Arabella Station on Magazine Street is now the Whole Foods Uptown location

Arabella Station

Magazine and Joseph Streets, looking west, towards Arabella Street, 1948. (Franck Studios photo)

Arabella Station

The big barn at Magazine and Arabella Streets serviced streetcars until 1948. NOPSI needed a bus facility uptown. So, they operated Arabella as a bus barn.

The top photo is from 19-February-1948. So, NOPSI discontinued streetcars on the Magazine on 11-February-1948. Buses replaced streetcars that month. Trackless trolleys took over that July. NOPSI did not demolish the infrastructure around the station right away. This was different than on Canal Street. So, NOPSI needed the overhead wiring on Magazine. The neighborhood supported the changes. The company continued streetcars on Canal and St. Charles. Both have neutral grounds. Therefore, they supported streetcars better.

History

arabella station

The end of the Magazine Street line, 1883. Robinson’s Atlas. (Courtesy Orleans Parish Notarial Archives)

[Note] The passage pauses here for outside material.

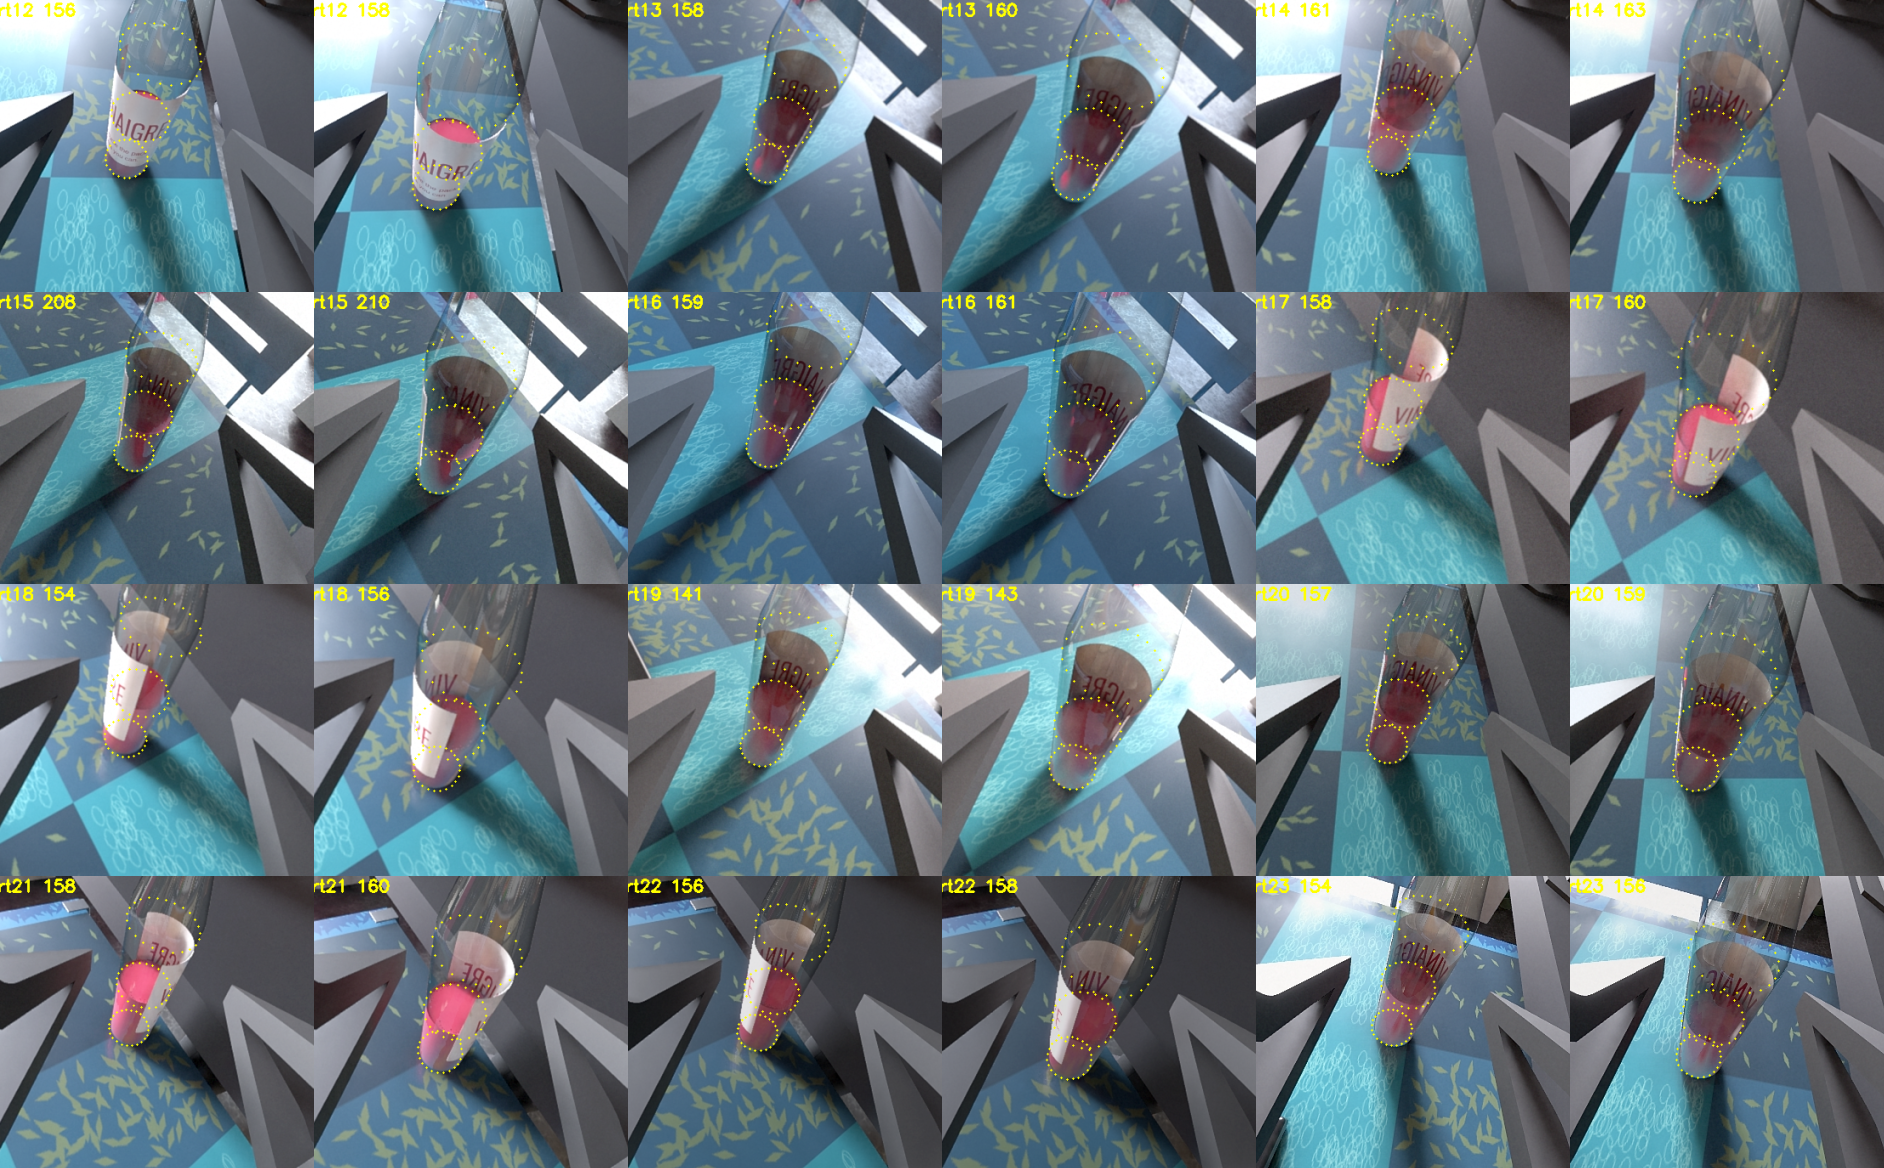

The Crescent City Railroad Company built Arabella Station in the 1880s. They operated the barn at Octavia and Magazine. CCRRCo acquired the barn from the Magazine Streetcar Company. The company outgrew that barn. So, they moved down a couple of blocks, to Arabella. Crescent City Railroad merged into the New Orleans Traction Company. That company merged into New Orleans Railway and Light. Eventually, transit re-organized into New Orleans Public Service Company, Inc.

Arabella Station

Outside streetcar storage behind Arabella Station, 1920. (E. Harper Charlton photo)

Under NOPSI, Arabella Station housed streetcars for the Uptown lines operating from St. Charles to the river. So, Carrollton Station serviced the St. Charles line and the “uptown backatown” lines. In this photo from 1920,

Layout

Arabella Station

Track plan for the Arabella Barn, 1920s. (NOPSI image)

While Carrollton Station’s layout is, enter from the rear, exit to the front, Arabella Station used Magazine Street for both entrance and exit. The barn occupied the block from Magazine to Constance Street. The block between Constance and Patton Streets was the outside trackage you see in the 1920 photo.

Arabella Station

Arabella Station, 1920. (NOPSI photo)

In and out on Magazine Street made sense. The streets were tight. Therefore, going around the barn was tough. These 1920 photos show the hustle-bustle of streetcar operations uptown.

Arabella Station as Supermarket

Arabella station

Whole Foods Market, Arabella Station.

Arabella Station became a Whole Foods Market in 2002. You can still see some of the old tracks in the back parking lot. Compare this Google street view with the 1948 version!